Whole-Soil Proteogenomics Uncover Hidden Microbial Strategies for Carbon Cycling Across the Soil Profile Under Deep Soil Warming

Soils are Earth’s largest carbon reservoir, yet microbial mechanisms controlling decomposition, and their warming response, remain poorly resolved, especially in subsoils. Using genome-resolved proteogenomics within a replicated whole-soil warming experiment (0–90 cm, +4°C, 7.5 years) we mapped microbial traits, their depth stratification, and warming responses. Depth was the dominant driver of microbial community and trait structure.
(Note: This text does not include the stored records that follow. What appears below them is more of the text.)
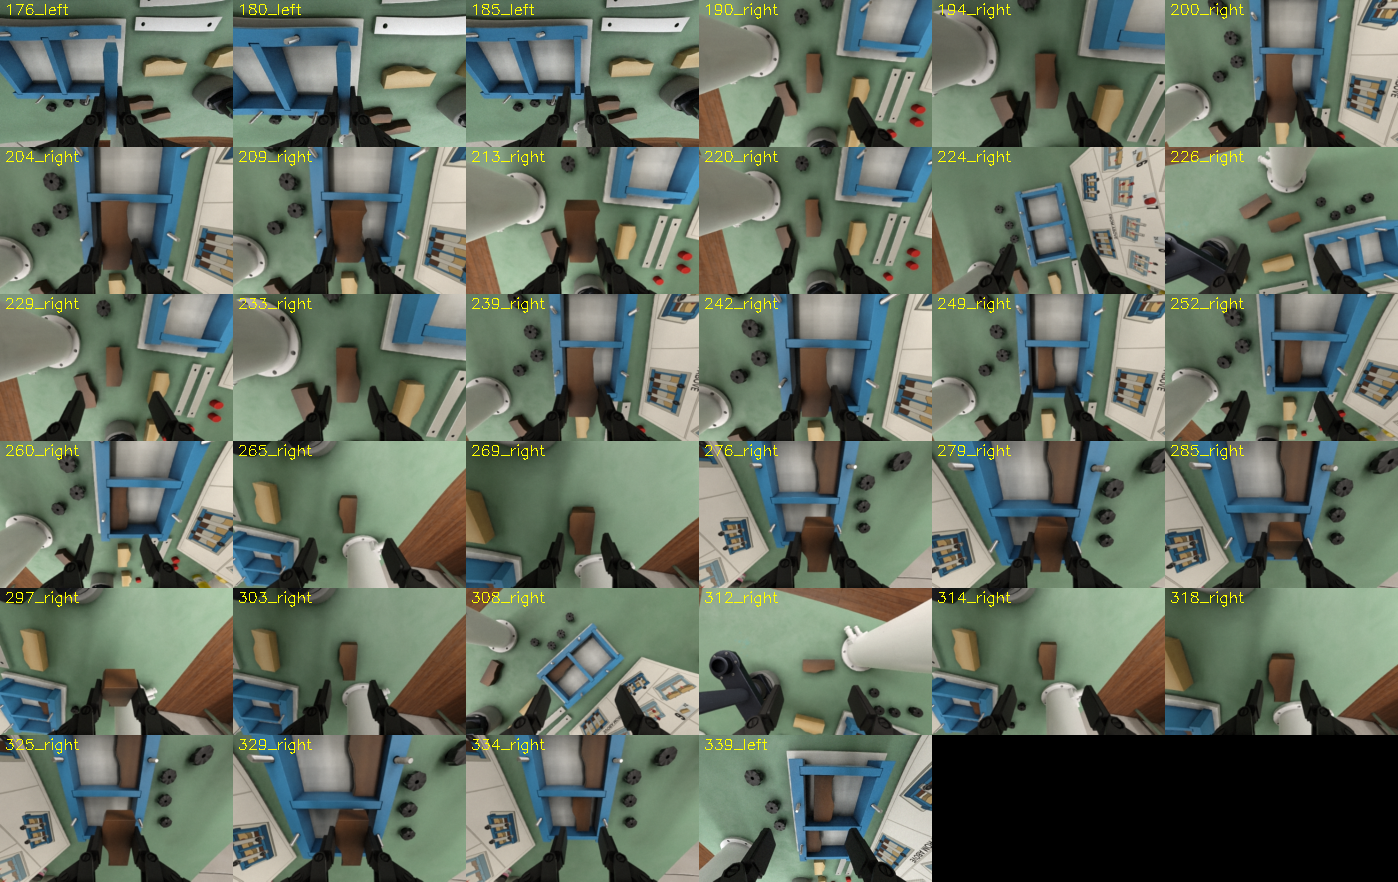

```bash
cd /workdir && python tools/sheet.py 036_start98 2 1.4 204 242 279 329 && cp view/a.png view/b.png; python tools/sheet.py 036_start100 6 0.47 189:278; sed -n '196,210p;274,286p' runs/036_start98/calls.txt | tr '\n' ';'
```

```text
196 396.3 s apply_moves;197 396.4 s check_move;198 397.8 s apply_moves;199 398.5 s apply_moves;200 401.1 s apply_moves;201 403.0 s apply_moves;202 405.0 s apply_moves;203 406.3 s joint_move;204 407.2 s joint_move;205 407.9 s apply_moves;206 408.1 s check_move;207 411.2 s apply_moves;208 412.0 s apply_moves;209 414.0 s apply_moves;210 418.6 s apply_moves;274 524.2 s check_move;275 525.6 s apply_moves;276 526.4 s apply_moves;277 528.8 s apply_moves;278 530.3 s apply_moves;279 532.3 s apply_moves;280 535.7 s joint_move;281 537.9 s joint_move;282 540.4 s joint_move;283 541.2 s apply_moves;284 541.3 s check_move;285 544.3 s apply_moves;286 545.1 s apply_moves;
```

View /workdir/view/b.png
Depth-wise, metabolism converged on low-molecular-weight and C₁ compounds, challenging glucose-centric models, with surface soils enriched in methanol oxidation and deep soils in alcohol fermentation, CO oxidation and N₂ fixation. Abundant sialidases in deep soils implicate glycoproteins as a key carbon source. Warming effects were smaller and decreased over time but were depth-specific: surface soils showed enhanced amino sugar and sugar alcohol transport, phosphorus mobilization, and stress tolerance, whereas mid- and deep soils exhibited stimulated C₁ metabolism, CO oxidation, and altered nitrogen turnover. These depth-specific microbial trait shifts may critically influence soil carbon–climate feedbacks.